Персонажи укрывались под псевдонимами, или просто обозначались. Особенно две Рыжие. Может, на этой почве он и свихнулся? Не в силах разобраться, кто где? И, если предположить, и жена его (бывшая?) тоже рыжеволосая, то можно себе представить. И сам психом станешь, особенно если тебя тряхнёт, как следует. Теперь он пытается восстановить историю, но все переплетается в его воспалённом мозгу (хотя энцефалограмма не показала отклонений от нормы, и, вообще говоря, здесь ему делать нечего).

Но, если не наступит ремиссия, то провести ему здесь. А парень незаурядный. Как это он писал про своих женщин: «Возможно ли объяснить и понять, что лучше – отточенная техника Рыжей, сосредоточенная и импульсивная ласка жены», или – не помню дословно, что он написал про Рыжую-2, но тоже что-то нежное. Никому не обидно. Впрочем, попадись он любой из них – да прочти они эти строки, то, скорее всего, разорвали бы на кусочки. От ревности. Или не смогли бы поделить. Кто их, женщин, поймёт. Вроде и любил каждую, а вот, сложилось…

Но в чем-то он, безусловно, прав. Соглашусь – мы до сих пор не можем понять, чего хотим в данный конкретный момент. И то, что вчера казалось сплошным очарованьем, завтра может вызвать глухое раздражение и апатию, а тут внезапная ситуация так переломит, даже если того не желаешь и не планируешь, и поведёт тебя, и потянет-потянет и вдруг потеряешь не то что рассудок, но и самого себя. Хоть в омут. А там вовсе не обязательно ждёт Тортилла с золотым ключиком.

У меня ж точно такая ситуация – не калька, а период разброда. То, что было. М-да. Лечь рядом на койку и слушать Тихого. Ну, не обо мне речь. Да и литературным критиком поздновато становиться. Не предназначен. Впрочем, может сменить род деятельности самому? Ладно, это я так. Я не страдаю от однообразия. Но меня поразило отсутствие детализации их взаимоотношений с Рыжими – он тактично не приводил имена, или же это был вымысел?

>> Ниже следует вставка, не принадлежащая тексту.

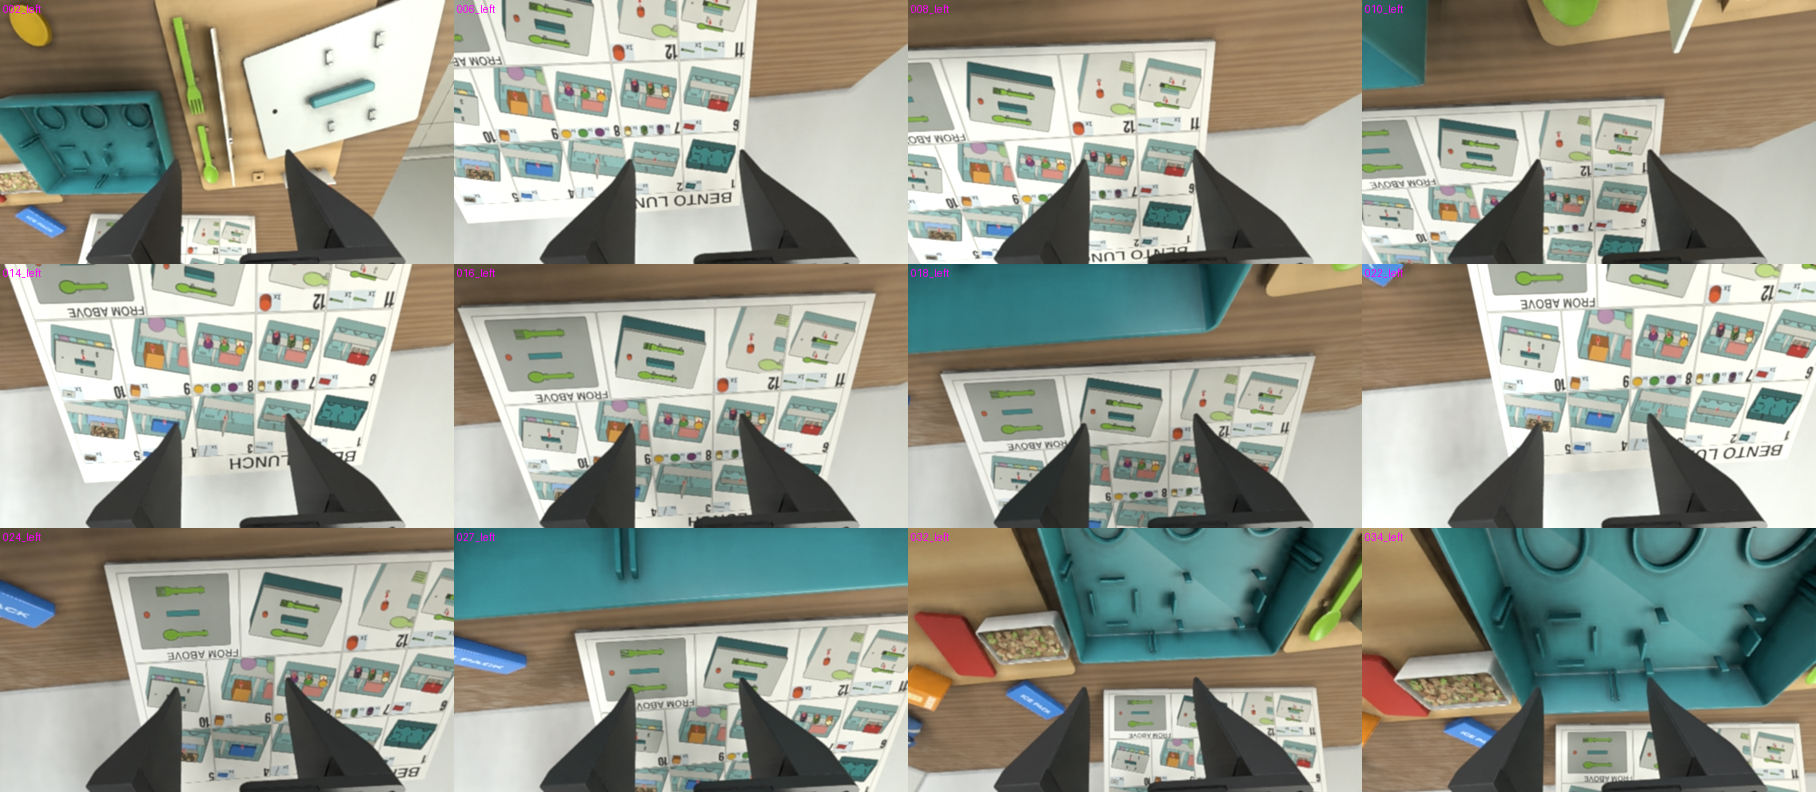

Вряд ли. Остатки сознания выливались в строчки. Сам отгоняю вызванные в воображение образы и засыпаю. Но и там меня преследуют. Мне снятся сонмы рыжих, огненно-рыжих, летающие в облаках, их одежды развеваются, сбрасывая последнее, они опускаются вниз, обнимают меня и уносят в долину наслаждений, доводя почти до пика, а потом также внезапно исчезают.

Просыпаюсь от звонка совсем разбитый, глотаю приготовленный Анной Сергеевной кофе, сдаю дежурство и отправляюсь домой. Досыпать. Теперь уже без сновидений. Следующее дежурство у меня через три дня, я отдохнул и отправился принимать нормальных психов.